The JLP was yesterday among organisations which screamed foul, charging that the People’s National Party (PNP) Government had sneaked in a big tax package without warning, 24 hours after Prime Minister Portia Simpson Miller and Finance Minister Dr Peter Phillips doubleteamed on national television to announce a precursor programme to a crucial agreement with the International Monetary Fund (IMF).
Opposition Leader Andrew Holness, Finance and Planning Spokesman Audley Shaw and Director of Communications Olivia ‘Babsy’ Grange will tell journalists this morning how devastating they believe the $16.4-billion tax package will be in its impact on Jamaicans.

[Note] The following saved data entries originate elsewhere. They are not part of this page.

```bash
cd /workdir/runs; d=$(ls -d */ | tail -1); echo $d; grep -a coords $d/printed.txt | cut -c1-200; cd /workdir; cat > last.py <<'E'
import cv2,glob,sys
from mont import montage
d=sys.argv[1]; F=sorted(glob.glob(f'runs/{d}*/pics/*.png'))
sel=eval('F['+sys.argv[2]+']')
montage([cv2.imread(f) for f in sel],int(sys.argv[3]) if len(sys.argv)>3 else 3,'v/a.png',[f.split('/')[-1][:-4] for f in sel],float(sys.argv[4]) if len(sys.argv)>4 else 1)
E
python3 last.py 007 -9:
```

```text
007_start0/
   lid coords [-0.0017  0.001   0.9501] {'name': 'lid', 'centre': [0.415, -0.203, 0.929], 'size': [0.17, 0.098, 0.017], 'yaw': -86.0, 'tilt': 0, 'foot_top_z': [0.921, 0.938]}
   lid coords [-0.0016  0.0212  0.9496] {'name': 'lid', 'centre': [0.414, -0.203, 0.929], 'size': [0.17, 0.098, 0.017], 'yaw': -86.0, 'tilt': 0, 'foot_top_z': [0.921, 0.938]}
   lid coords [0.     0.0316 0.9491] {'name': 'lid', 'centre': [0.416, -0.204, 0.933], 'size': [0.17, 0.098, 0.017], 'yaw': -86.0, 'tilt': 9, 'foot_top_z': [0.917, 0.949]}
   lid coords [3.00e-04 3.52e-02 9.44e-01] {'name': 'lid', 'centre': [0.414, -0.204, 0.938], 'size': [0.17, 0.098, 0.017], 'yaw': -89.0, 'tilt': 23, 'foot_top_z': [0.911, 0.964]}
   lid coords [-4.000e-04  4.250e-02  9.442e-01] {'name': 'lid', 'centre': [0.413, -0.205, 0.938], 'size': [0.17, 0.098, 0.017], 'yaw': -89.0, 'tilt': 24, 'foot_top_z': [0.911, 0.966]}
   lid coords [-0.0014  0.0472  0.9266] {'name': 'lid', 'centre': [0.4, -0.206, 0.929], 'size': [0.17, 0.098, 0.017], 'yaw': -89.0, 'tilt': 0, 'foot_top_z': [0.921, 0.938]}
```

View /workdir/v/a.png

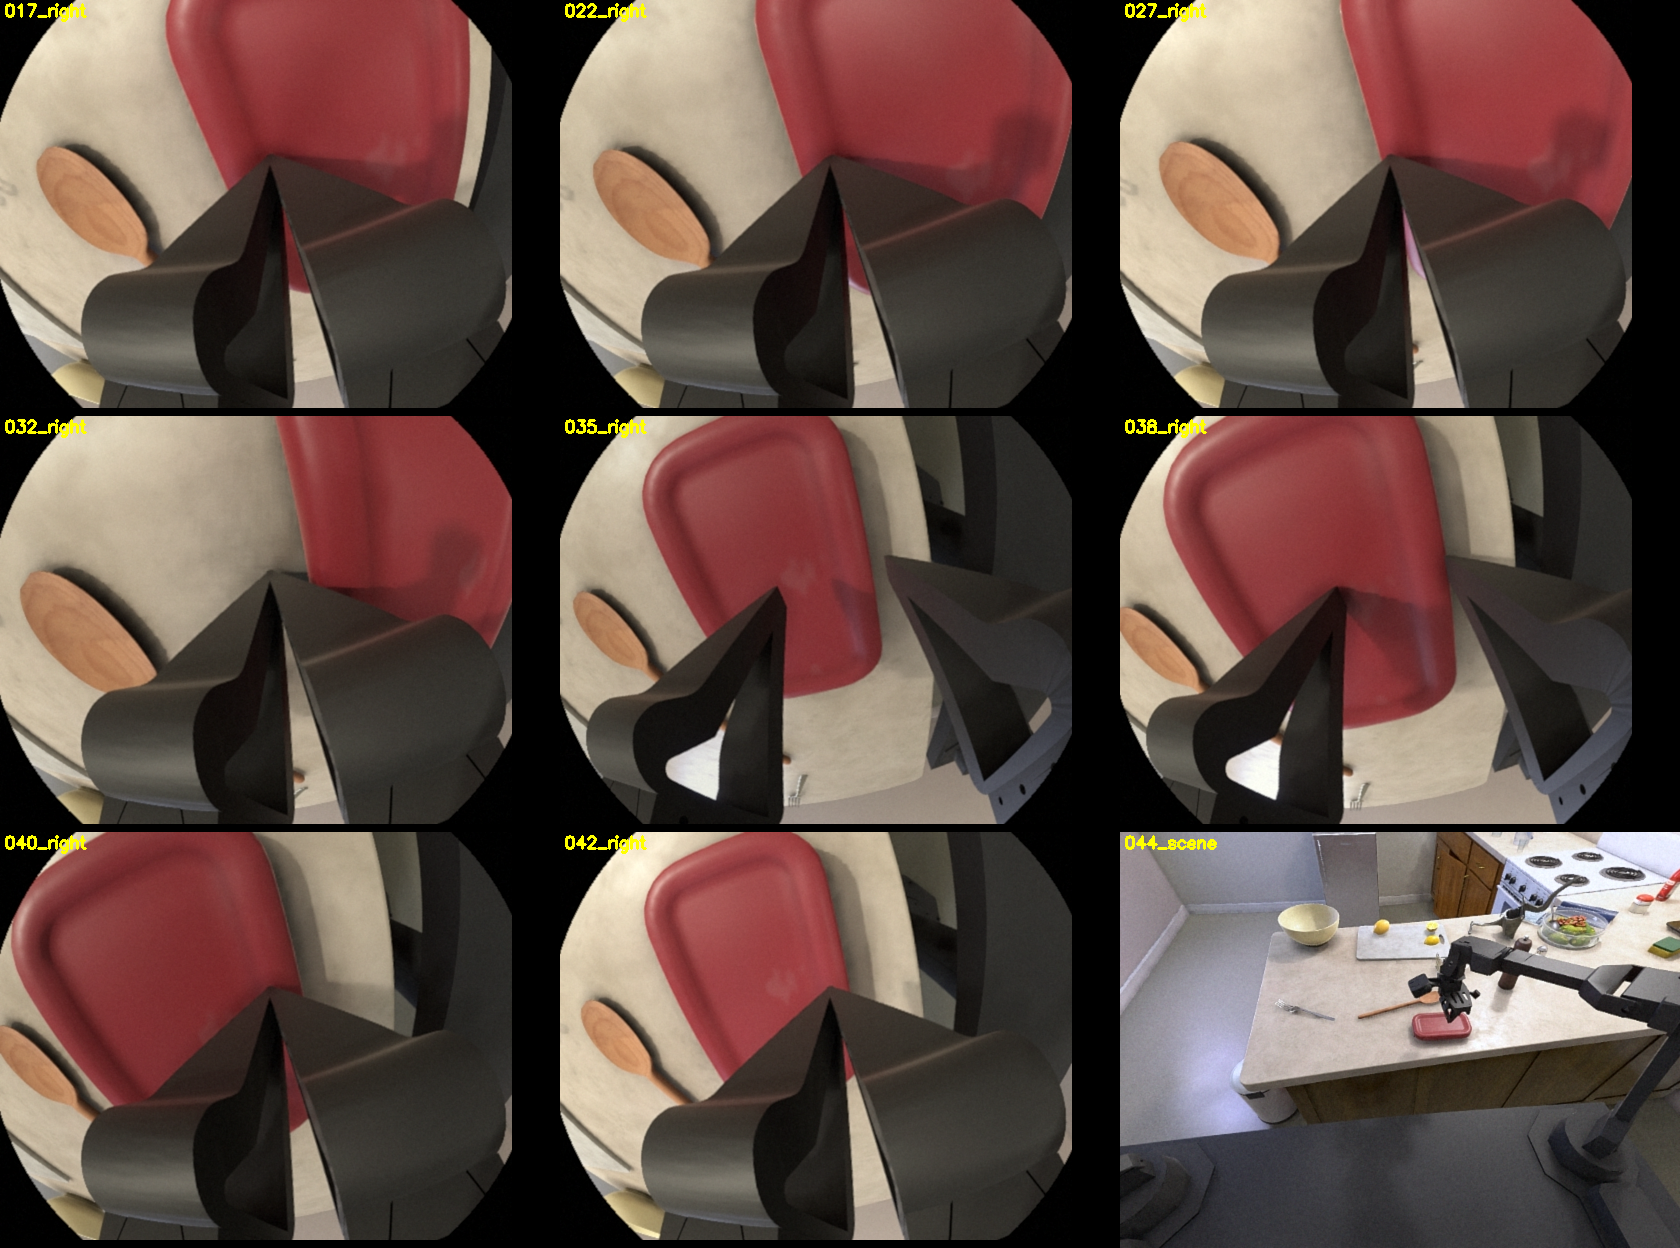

“The prime minister and the minister of finance spoke to the nation less than 24 hours before the new tax measures were announced, but made no effort to prepare the nation, or to give any warning of what was to be expected,” JLP General Secretary Dr Horace Chang complained in a news release a day after the Opposition walked out of the Parliament to protest Phillips’ tax package.
“They had been meeting with all stakeholders and, to our understanding, gave no indication of what was to come.
The Government's actions in Parliament yesterday were completely inconsistent with the Government’s calls for unity and cooperation and the nation’s current mood,” Chang declared.
He said the party was deeply concerned by the quality of the country’s governance and the deceptive nature of the Government, adding: “The Government’s recent actions represent a fundamental breach of trust between the Government and the people of Jamaica.
Their actions have damaged the relationship between the Government and almost every stakeholder group, including civil society, trade unions, the private sector and the Opposition.” While saying the JLP would not go down the path of being “the Government’s nightmare” — a swipe at Simpson Miller after the PNP’s 2007 loss to the JLP — Chang said his party would “not allow the government to use the JLP as an excuse for its failures”.
He said that the party was in the process of consulting with various stakeholders, including its supporters, to develop a plan of action in response to the Government’s actions.
“We have started consultations with our base and we plan in the coming days to have discussions with the private sector, trade unions and other groups,” said Chang.
Carol Narcisse’s Jamaica Civil Society Coalition (JCSC) and the fledgling Citizens’ Action for Principle and Integrity (CAPI) also slammed the Government for keeping the tax plan out of the joint national broadcast, only to unleash it the next day.
“It is the trust factor that takes a beating.
How can anyone trust what a Government says when it speaks of taking the people into its confidence and turns around and does something like this”, Narcisse told a radio public affairs programme Tuesday evening.
“That is not keeping faith with the people.” CAPI, of which JLP activist Dennis Meadows and Hugh Fagan are convenors, expressed “shock at the Government's ‘Nicodemus’ approach to its introduction of its massive $16- billion tax package”.
In a press statement yesterday, CAPI said the tax had come after the Government reportedly met with key sector leaders, including the Opposition, prior to the joint national addresses “when it deliberately omitted to advise the public and stakeholders of its tax package”.
Meadows said the country was in the midst of “the greatest economic and fiscal crises in history” and the Government was engaging in “manipulative and deceptive practices which will only engender distrust among the very stakeholders whose support it needs to realise its economic structural objectives”.
“After the prime minister's and finance minister's addresses, CAPI was led to believe that the Government was making a genuine effort to be candid in its communication and therefore commended its effort.
However, the Government's vulgar and arrogant use of its majority to stealthily pass a tax package of $16 billion, without prior consultation or notification, we deem an action in bad faith which does not augur well for its effort to win support for the harsh prior actions pursuant to an IMF agreement.
This has given us cause to rethink our position,” Meadows said.